Windows11 復元ポイント60日制限の注意点
目次
Windows11 復元ポイント60日制限の注意点
パソコンの動作が突然不安定になったり、特定のソフトが動かなくなったりした経験はありませんか?このような時の強い味方が「システムの復元ポイント」です。

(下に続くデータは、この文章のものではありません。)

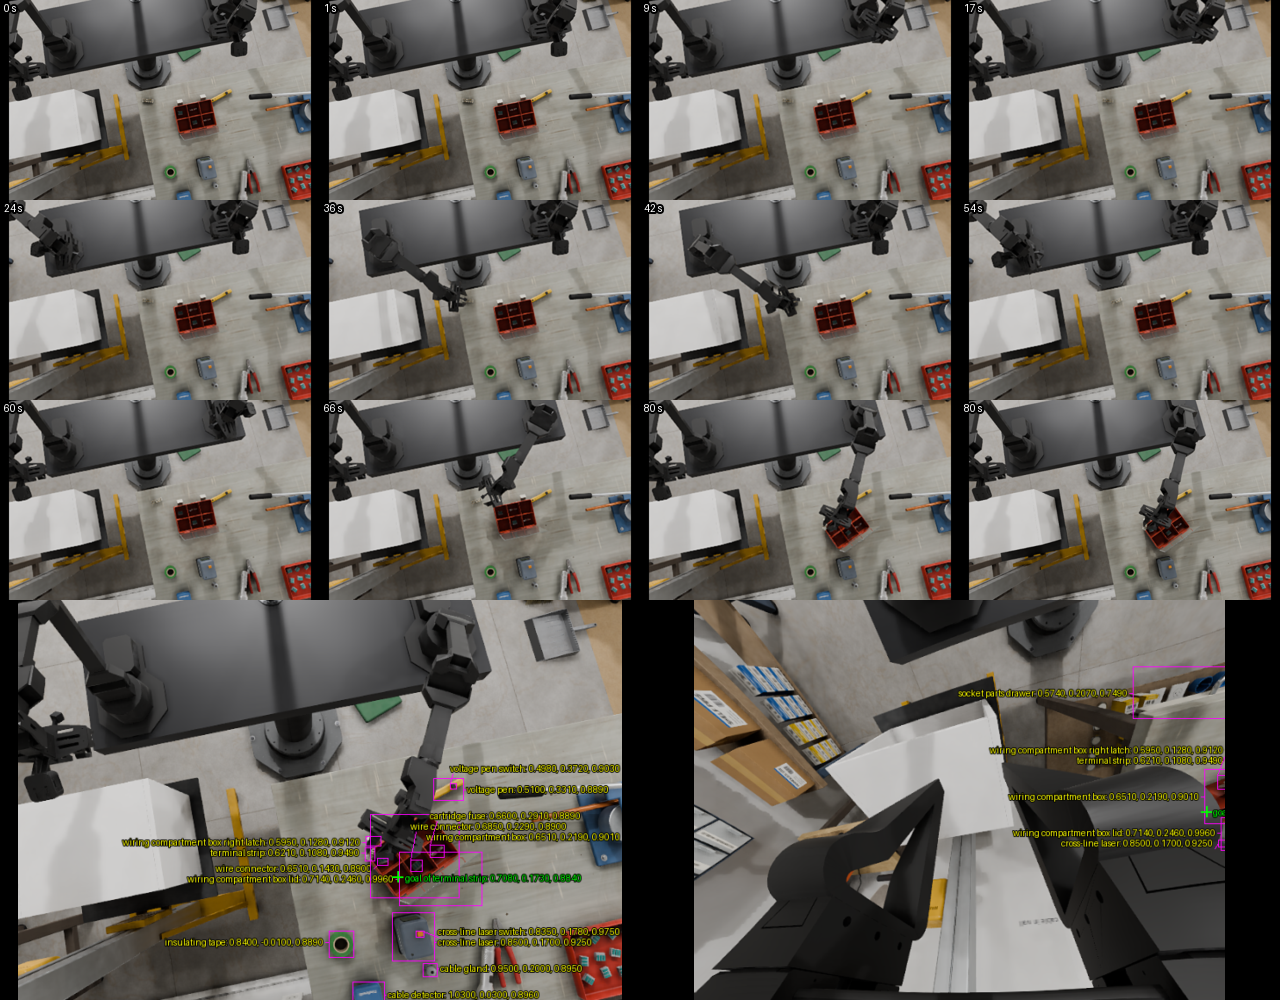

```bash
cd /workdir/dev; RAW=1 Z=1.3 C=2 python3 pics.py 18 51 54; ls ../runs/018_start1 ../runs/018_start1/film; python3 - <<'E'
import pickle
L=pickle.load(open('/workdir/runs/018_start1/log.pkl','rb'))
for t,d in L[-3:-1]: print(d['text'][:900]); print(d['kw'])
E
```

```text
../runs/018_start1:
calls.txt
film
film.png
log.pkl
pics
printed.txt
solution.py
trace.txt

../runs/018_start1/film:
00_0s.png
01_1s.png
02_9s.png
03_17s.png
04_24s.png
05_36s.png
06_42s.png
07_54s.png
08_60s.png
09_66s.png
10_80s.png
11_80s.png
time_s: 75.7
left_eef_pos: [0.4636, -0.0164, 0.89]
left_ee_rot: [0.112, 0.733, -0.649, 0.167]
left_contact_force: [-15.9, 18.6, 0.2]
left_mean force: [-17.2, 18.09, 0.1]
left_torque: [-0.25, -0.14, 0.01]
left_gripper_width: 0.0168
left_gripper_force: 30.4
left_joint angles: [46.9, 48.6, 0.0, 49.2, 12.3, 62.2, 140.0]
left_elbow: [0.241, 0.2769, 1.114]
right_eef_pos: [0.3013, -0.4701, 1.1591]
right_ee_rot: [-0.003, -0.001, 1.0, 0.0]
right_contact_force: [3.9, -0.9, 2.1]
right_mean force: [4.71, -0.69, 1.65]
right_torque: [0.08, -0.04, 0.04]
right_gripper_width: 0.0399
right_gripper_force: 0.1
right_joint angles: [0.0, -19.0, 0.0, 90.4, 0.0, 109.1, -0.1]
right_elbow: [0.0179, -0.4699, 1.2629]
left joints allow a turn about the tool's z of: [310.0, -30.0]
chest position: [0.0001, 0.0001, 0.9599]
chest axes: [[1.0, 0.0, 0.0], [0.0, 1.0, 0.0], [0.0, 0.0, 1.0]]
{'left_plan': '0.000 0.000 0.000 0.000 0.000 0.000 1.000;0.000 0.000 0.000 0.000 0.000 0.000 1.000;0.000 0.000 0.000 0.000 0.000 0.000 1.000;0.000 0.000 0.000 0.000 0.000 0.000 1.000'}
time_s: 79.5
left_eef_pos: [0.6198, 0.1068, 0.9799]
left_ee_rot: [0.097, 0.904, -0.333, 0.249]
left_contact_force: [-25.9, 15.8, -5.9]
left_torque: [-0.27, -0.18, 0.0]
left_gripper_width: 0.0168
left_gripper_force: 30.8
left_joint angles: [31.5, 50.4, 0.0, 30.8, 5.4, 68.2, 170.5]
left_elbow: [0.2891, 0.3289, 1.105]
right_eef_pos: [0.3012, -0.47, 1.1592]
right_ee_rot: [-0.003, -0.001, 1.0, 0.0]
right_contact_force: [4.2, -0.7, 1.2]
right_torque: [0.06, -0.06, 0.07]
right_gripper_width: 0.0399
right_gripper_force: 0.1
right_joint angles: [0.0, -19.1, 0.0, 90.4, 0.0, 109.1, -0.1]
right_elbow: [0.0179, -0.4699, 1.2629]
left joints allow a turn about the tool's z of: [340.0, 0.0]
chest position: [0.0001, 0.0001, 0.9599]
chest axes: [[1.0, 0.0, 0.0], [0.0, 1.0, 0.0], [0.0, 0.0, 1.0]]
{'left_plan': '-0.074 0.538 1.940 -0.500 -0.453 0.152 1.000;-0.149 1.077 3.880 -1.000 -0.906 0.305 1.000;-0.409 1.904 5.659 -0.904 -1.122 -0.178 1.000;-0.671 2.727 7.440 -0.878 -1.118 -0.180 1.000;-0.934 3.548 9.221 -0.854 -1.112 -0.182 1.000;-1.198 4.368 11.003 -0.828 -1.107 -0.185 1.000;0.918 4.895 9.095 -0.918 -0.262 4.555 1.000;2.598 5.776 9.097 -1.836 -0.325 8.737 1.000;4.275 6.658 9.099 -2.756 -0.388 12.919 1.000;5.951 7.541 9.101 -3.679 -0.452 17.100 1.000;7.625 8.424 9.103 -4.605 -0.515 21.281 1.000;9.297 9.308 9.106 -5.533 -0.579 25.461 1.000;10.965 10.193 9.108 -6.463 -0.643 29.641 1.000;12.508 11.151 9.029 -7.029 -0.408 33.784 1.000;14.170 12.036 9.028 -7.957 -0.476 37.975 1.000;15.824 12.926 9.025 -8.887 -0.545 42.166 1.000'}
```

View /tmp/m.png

「システムの復元ポイント」は、Windowsのシステムの保護という機能により作成される、特定時点のシステム状態(レジストリやシステムファイルなど)を記録したタイムカプセルのようなファイル群のことです。
システムの復元ポイントの作成タイミング
システムの復元ポイントは、以下のようなタイミングで自動的に作成されます。
- Windows Updateの適用時
- デバイスドライバー(マウスやプリンターなどの周辺機器を動かすためのソフト)のインストール時
- 特定のアプリケーションのインストール時
システムの復元ポイントは、大きな設定変更をする前にユーザーが手動で作成することもできます。この機能があることで、トラブルが起きても「正常に動いていたあの頃」へシステムを戻すことができます。
システムの復元ポイントの変更点
2025年6月に配信されたセキュリティ更新プログラム「KB5060842」を適用した環境から、この復元ポイントの仕様が変更されています。これまでは、ハードディスクやSSDの空き容量が許す限り、数ヶ月前の古い復元ポイントでも残しておくことができました。しかし、このアップデート以降、復元ポイントの保持期間は「最大60日間」に制限されています。
- 旧仕様:ディスク容量の上限に達するまで、期間の制限なく保持。
- 新仕様:作成から60日が経過した復元ポイントは、容量に関わらず自動で削除。

保持期間「60日」がユーザーに与える影響
この「60日制限」は、一般的な利用では十分に見えますが、特定のケースではリスクとなります。
例えば「3ヶ月前にインストールしたソフトのせいで、最近になってようやく不具合が出始めた」という場合です。以前なら3ヶ月前の状態に戻すことができましたが、現在の仕様では60日より前の復元ポイントは既に消滅しているため、復元機能だけでは解決できなくなります。そのため、以下のような方は注意が必要です。
- PCの設定を頻繁に変更しない方:問題に気づくのが遅れる可能性があるため。
- 特定の専門ソフトを使用している方:アップデートの影響が後からじわじわ出る場合があるため。
PCの安全を守るための新しいバックアップ習慣
現在は、システムの復元だけに頼る運用は見直すべき時期に来ています。60日の壁を越えて大切な環境を守るためには、以下の対策を組み合わせることが推奨されます。
- フルバックアップの作成:外付けHDDなどに、システム全体を丸ごと保存する(システムイメージの作成)
- クラウドストレージの活用:大切なデータはGoogleDriveなどのクラウドへ同期し、システムトラブルと切り離して守る。
- 定期的な動作確認:アップデート後は、主要なソフトが正常に動くか早めにチェックする。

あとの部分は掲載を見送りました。